26. Februar 2022 | Erlanger Psychotherapietagung: Frauen in der Psychotherapie

Erstellt von Universitätsklinikum Erlangen | |   Veranstaltungen

Samstag, 26. Februar 2022, 9.15 – 14.30 Uhr
Online-Veranstaltung

Sehr geehrte Frau Kollegin,
sehr geehrter Herr Kollege,

unsere Tagung muss leider auch im Jahr 2022 online stattfinden. Umso intensiver möchten wir das neue Medium der digitalen Konferenz mit Ihnen gemeinsam nutzen und freuen uns auf eine spannende Tagung!

Geschlecht und Geschlechtsidentität wurden in den letzten Jahren in der Öffentlichkeit so intensiv wie noch nie wahrgenommen und mit vielfältigen Folgen debattiert. Ungleichheits- und Diskriminierungsprozesse sind keineswegs nur außerhalb des Behandlungsraums verortet. Mädchen und Frauen stehen vor vielfältigen biografischen Belastungen und Folgeerscheinungen. Das Verständnis für die Zugehörigkeit von divers identifizierten Personen steht noch in den Anfängen. Die Geschlechtszugehörigkeit stellt einen der wichtigsten Kernstücke der Persönlichkeit dar, doch sind geschlechterbezogene Aspekte in der modernen Psychotherapie nicht ausreichend untersucht. Aus diesem Grund haben wir renommierte Referentinnen für diesen Themenkomplex gewonnen:

Doris Feldmann und Silvia Gerlsbeck zeigen in ihrem Vortrag, dass sich die Wahrnehmung von Geschlecht im Sinne körperlicher Merkmale (sex) sowie im Sinne sozialer Rollen (gender) historisch immer wieder verändert. Dabei sind geschlechtliche Zuordnungen stets in Machtverhältnisse eingebunden, in welchen weitere kulturelle Unterscheidungen, wie soziale Schicht und ethnische Herkunft, wirksam werden. Die Referentinnen führen uns anhand von Beispie- len aus der englischen Kultur und Literatur in die Thematik ein.
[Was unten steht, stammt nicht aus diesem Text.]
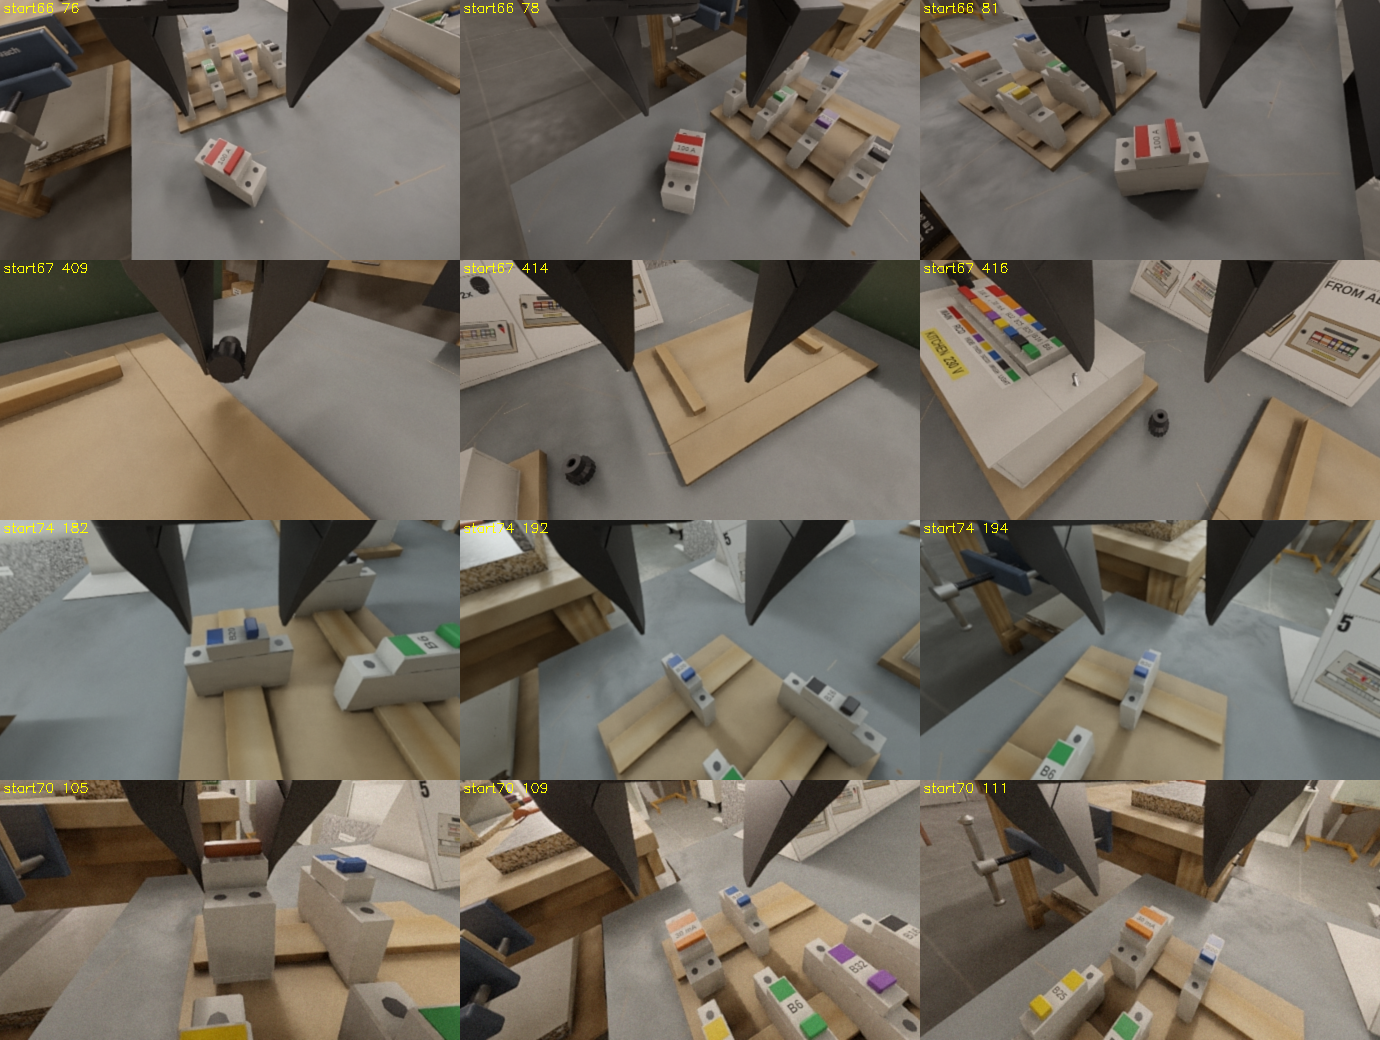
Silke Brigitta Gahleitner diskutiert anhand einer qualitativen Studie die Bewältigungsprozesse von Frauen und Männern und verdeutlicht die Bedeutung von soziokulturellen Machtverhältnissen als wichtiger Mediator für den Bewältigungs- und Behandlungsverlauf insbesondere komplexer Traumata.

Anette Kersting gibt in ihrem Vortrag einen Überblick in die Thematik in der Psychosomatik und Psychotherapie. Geschlecht hat neben den Lebensbedingungen auch Auswirkungen auf die Gesundheit und das Gesundheitsverhalten sowie auf die psychotherapeutische Behandlung selbst.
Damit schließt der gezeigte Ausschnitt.